I always thought the purpose of a UV filter was to allow the camera store to sell a few high-markup items with each lens purchase?

(Runs away from the can of worms)

"Once and for all I am going to learn this software."

Isn't that a contradiction in terms? You can't learn software once and for all, because...they're going to change it. Just sayin'.


I spent the last couple days reading through a quite good new photography book, The Passionate Photographer, by Steve Simon. Simon has been shooting since he was 11, and was a long-time Canadian photo-journalist before pursuing more personal documentary work. The book is part personal, part instructional, part inspirational, and I found both his photography and his ideas excellent.
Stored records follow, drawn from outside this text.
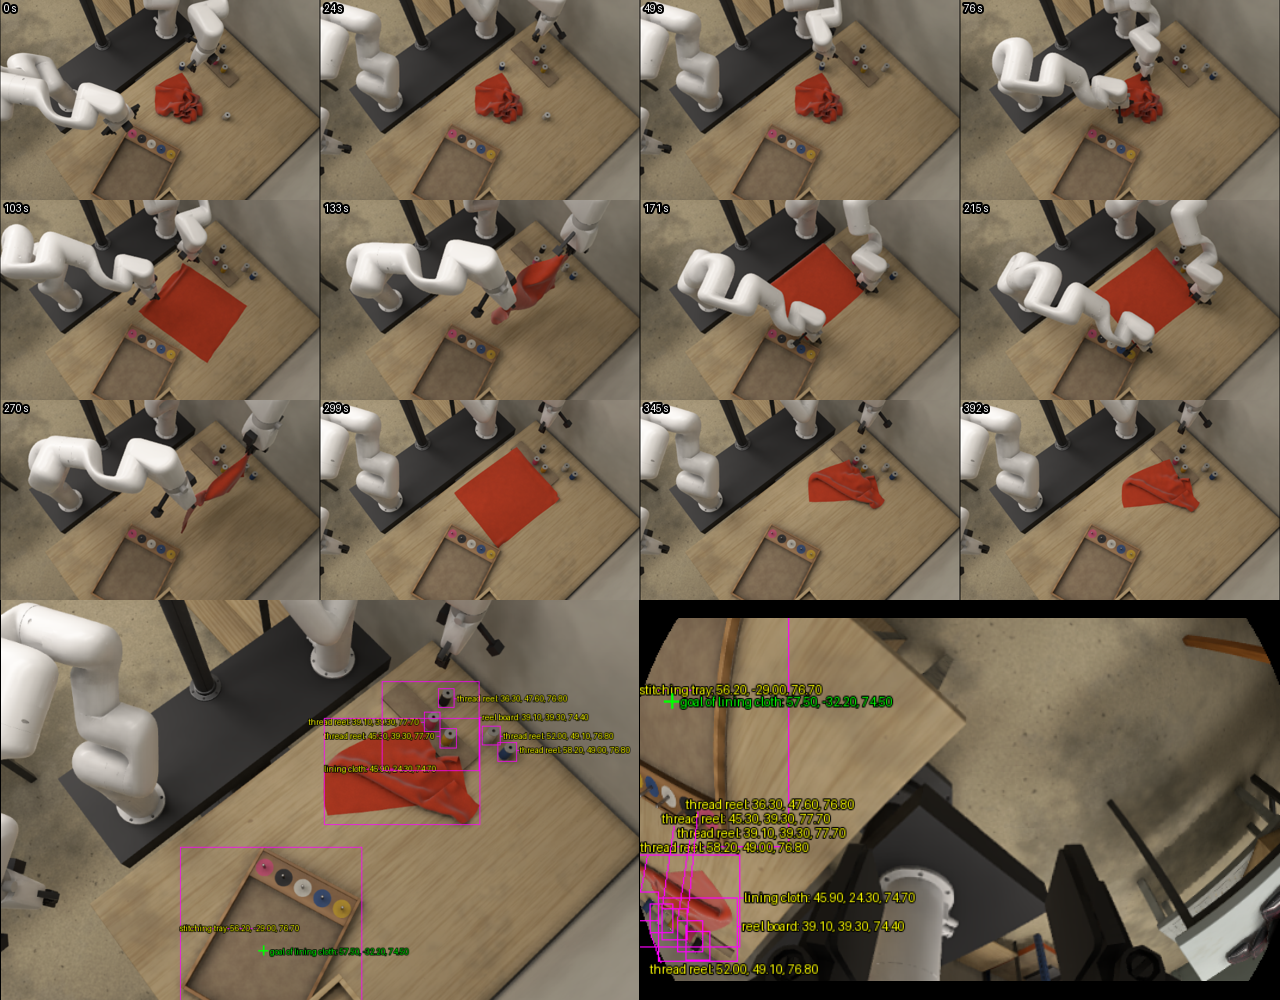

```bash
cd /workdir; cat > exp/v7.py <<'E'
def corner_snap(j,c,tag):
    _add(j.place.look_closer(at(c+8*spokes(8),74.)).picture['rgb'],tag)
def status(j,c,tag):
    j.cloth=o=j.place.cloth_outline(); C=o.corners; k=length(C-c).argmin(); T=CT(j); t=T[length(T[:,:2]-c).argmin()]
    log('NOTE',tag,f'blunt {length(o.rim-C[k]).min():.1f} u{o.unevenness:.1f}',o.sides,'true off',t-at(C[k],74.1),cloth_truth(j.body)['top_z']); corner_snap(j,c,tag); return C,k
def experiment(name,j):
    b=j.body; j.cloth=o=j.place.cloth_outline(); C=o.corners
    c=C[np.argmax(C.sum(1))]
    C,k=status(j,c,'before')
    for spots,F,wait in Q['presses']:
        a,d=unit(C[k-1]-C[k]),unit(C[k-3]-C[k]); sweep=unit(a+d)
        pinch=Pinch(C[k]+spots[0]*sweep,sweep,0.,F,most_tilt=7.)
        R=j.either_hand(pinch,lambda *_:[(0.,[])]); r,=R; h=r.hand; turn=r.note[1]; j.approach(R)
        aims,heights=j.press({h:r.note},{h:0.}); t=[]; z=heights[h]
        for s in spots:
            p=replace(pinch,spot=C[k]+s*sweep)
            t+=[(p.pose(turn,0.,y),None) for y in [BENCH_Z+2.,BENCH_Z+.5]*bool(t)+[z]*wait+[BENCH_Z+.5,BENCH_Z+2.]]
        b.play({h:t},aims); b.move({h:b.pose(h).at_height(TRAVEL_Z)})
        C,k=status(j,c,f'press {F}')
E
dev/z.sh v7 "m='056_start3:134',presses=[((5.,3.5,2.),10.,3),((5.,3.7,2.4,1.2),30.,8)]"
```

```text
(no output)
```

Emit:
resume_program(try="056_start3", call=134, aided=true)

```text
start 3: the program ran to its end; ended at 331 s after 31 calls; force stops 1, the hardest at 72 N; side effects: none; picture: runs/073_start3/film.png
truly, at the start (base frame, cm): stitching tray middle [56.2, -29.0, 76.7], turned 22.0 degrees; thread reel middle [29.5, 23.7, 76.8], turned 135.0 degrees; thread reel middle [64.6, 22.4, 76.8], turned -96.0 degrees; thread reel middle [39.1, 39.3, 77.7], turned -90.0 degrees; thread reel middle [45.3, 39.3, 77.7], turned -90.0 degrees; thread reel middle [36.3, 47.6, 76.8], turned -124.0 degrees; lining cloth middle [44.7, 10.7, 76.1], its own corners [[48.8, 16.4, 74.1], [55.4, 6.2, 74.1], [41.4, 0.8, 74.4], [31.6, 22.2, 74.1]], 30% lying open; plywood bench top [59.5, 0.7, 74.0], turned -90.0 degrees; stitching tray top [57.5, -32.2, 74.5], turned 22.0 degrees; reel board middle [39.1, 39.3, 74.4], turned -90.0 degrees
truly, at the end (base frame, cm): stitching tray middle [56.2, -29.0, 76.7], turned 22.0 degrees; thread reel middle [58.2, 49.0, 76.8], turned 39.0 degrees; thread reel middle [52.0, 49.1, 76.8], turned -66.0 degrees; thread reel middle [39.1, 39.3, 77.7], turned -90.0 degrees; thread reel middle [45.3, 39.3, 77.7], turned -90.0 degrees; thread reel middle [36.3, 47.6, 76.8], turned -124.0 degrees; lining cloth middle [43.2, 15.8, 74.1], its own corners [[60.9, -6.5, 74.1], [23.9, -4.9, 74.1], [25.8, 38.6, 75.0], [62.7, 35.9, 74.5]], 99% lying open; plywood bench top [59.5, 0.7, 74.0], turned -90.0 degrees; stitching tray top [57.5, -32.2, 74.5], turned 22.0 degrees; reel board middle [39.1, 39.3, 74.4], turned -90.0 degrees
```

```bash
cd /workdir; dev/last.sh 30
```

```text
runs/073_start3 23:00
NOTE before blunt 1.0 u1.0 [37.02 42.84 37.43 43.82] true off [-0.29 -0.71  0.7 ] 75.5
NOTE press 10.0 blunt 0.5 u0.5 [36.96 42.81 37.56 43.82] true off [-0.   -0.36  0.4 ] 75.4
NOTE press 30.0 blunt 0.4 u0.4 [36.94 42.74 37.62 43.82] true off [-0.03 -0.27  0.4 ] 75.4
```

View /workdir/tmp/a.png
The "Brampton" book mentioned earlier is The Mssing FAQ by Victoria Bampton, the Lightroom Queen (http://www.lightroomqueen.com). Note that her name has been misspelled by at least two earlier posters.

What we really need is a Linux based photo editing package with all the good stuff from PS and LR. Forget the 90% of the features that are never used. Then we could toast Winblows and cut the umbilical cord to Apple.


Hmmm. Good point. I meant once and for all until Lightroom 5 comes out. Sigh.


Sadly, his book follows along with the level of his iPad app, disappointing.
What could (and should) be quite magical given the enormous body of work of Mr. LaForet, becomes somewhat tiring and lacklustre.